The History of the Ancient Civilizations. Duncker Max
On the other hand, the account of a subterranean canal round the grave chamber is merely a legend of the people, who desired to adorn with new marvels the structure already so marvellous; it is impossible, simply because the lower chamber, and not only the area of the pyramid, is above the lower level of the Nile. The 100,000 workmen of Herodotus, changed every three months, and the 360,000 of Diodorus—a number formed from the days in the old Egyptian year—have arisen out of the free invention of later times, although the building must certainly have occupied more than a decade of years. Inscriptions are not found now on the external side of the pyramid. If such were in existence at the time of Herodotus, they certainly contained other things than those which the interpreter pretended to read there. The interpreters who served as guides to the travellers of that day in Egypt, as the dragoman does now, could hardly have read the hieroglyphics; they contented themselves with narrating the traditions and stories popularly connected with the great monuments of past time, not without certain exaggerations and additions.[141]
But the names of the builders of the three largest pyramids, which these interpreters mentioned to the Greeks, are confirmed by the monuments. In the deep chamber of the largest pyramid there is no sarcophagus; in the upper of the two chambers which lie in the axis of the pyramid there has been found, it is true, a simple sarcophagus of red granite, but it bears no inscription. Above these chambers, however, there are certain small spaces left open, with a view no doubt of diminishing the pressure of the stone-work upon them, and on the walls of these spaces is written the name, Chufu, Chnemu Chufu, in hieratic characters.[142] The same name frequently recurs in the tombs surrounding this pyramid, in which, according to the inscriptions, the wives, sons, officers, and priests of Chufu were buried; and among them the scribe of the buildings of the kings and the priest of Apis, who was at the same time keeper of the gates and of the palace. In this inscription the pyramid of Chufu is called "Chut." On a monumental stone found in the Apis tombs—now in Cairo—we read, "The living Horus, the King of Egypt, Chufu, has built a temple to Isis near the temple of the Sphinx, north of the temple of Osiris, and has erected his pyramid beside the temple of Isis."[143] Chufu himself is not found in Egypt, but in the peninsula of Sinai he is pictured in relief on the rocks in the Wadi Maghara. He is represented as lifting his war-club against an enemy whom he has forced upon his knee and seized by the head-dress with the left hand.[144] In an inscription in the same valley, the oldest which we possess, his predecessor Snefru claims to have subjugated these regions.

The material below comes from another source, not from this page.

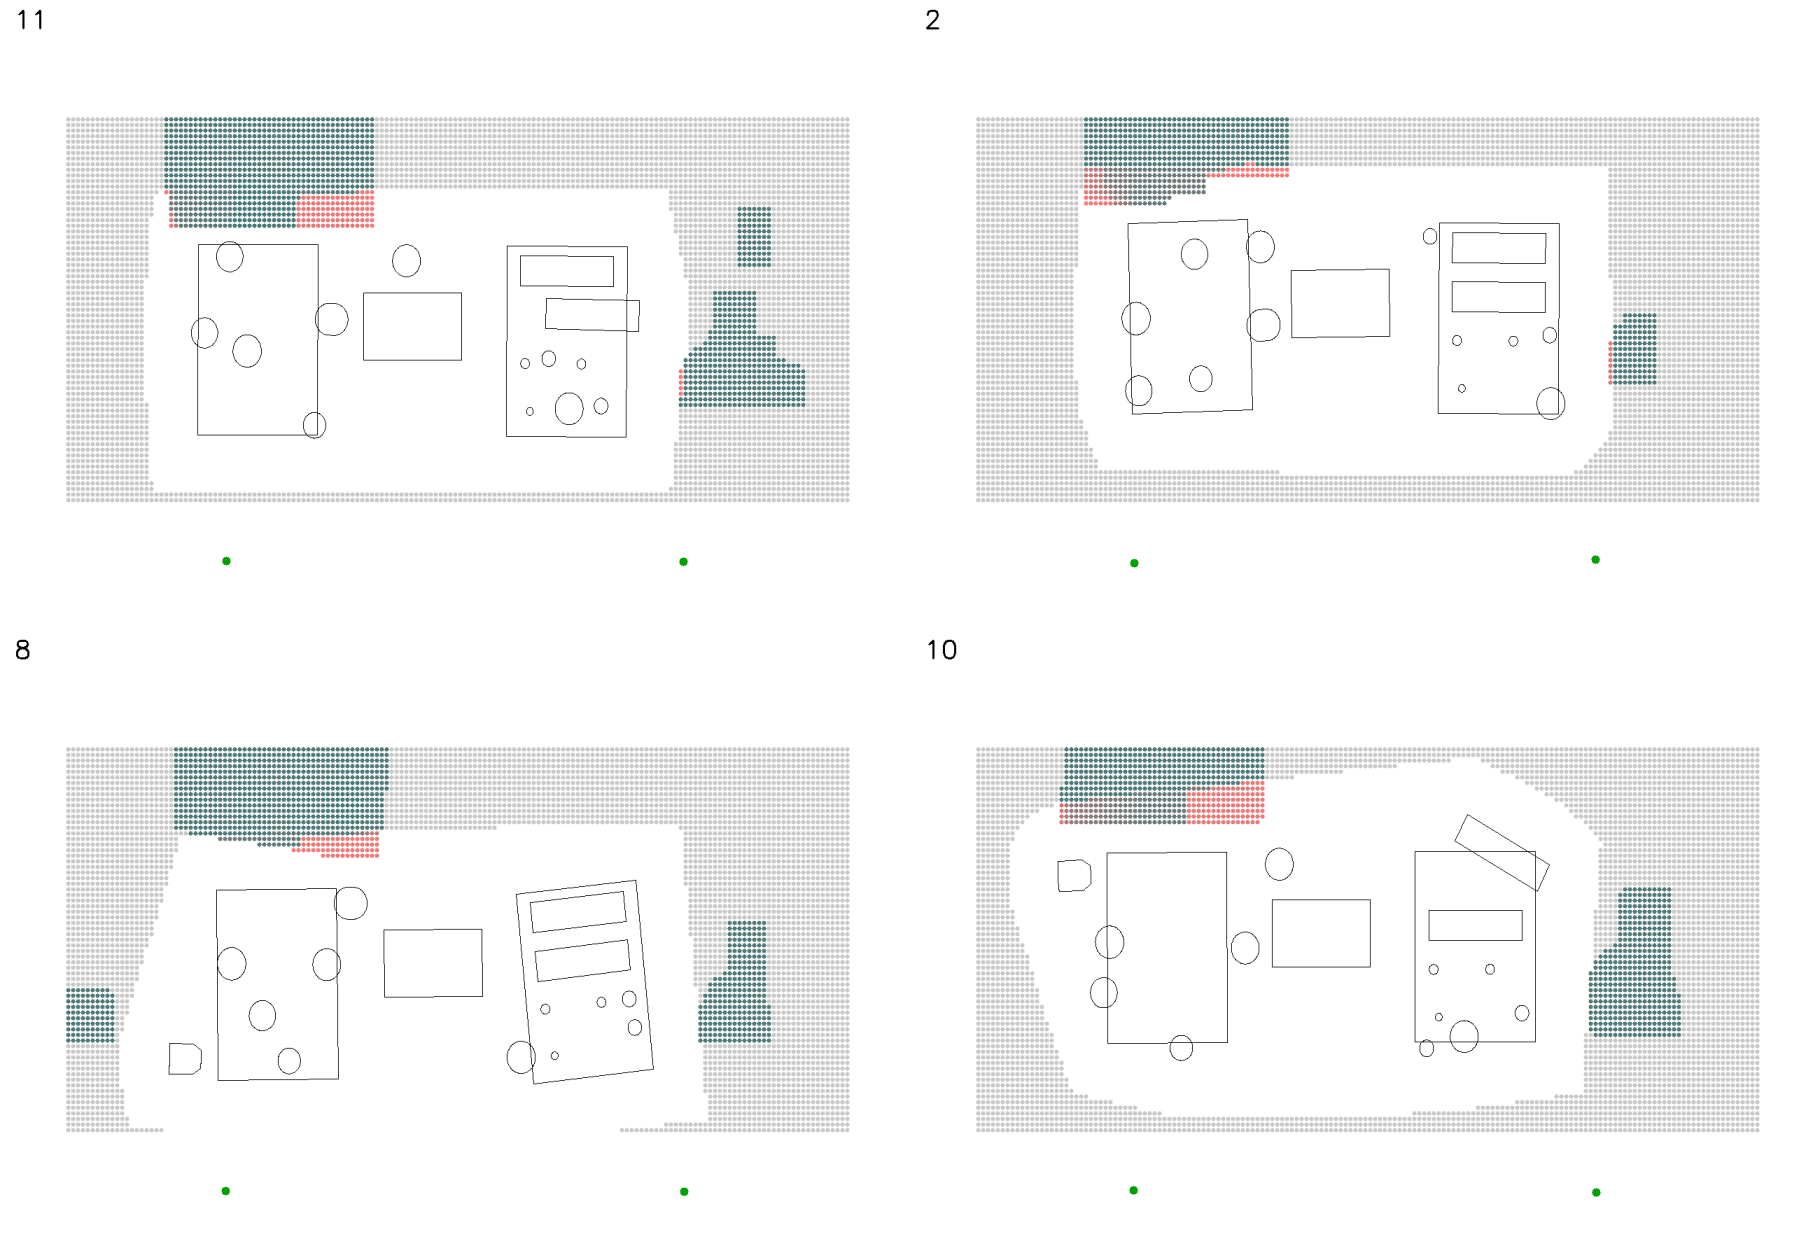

In the second pyramid, in the chamber under the surface, a sarcophagus of granite has been discovered on the floor without any inscription. But in the inscriptions on the graves, especially on the grave of the architect of King Chafra, his pyramid is mentioned as "the great pyramid." Between the paws of the Sphinx which stands to the north of the second pyramid, hewn out of the living rock, is a monumental stone, on which is read the name Chafra,[145] and in the ruins of a temple lying near the Sphinx—the same without doubt which is mentioned in the stone at Cairo—seven statues have been exhumed, the inscriptions on which prove that they represent "the Master and Gold Horus, Chafra, the good god, the lord of the crown," i.e., King Chafra himself.[146] And lastly, the inscriptions on the tomb of a woman whose name is read as Mertitef, prove that she was the chief favourite of Snefru and of Chufu, and had been united to Chafra.[147] Hence Chafra must have succeeded Chufu, and the "great" pyramid built by him can hardly have been any other than that which now holds the second place.
In the sepulchral chamber of the third pyramid, it is known in the inscriptions as "Har," i.e., "the supreme," the sarcophagus of King Menkera with his mummy has been discovered. It is made of blue basalt, and bears the following inscription:—"O Osiris, King Menkera, ever living one; begotten of the sky, carried in the bosom of Nut, scion of Seb (p. 55). Thy mother Nut is outstretched over thee, in her name of the mystery of the sky may she deify thee and destroy thy enemies, King Menkera, ever living one."[148]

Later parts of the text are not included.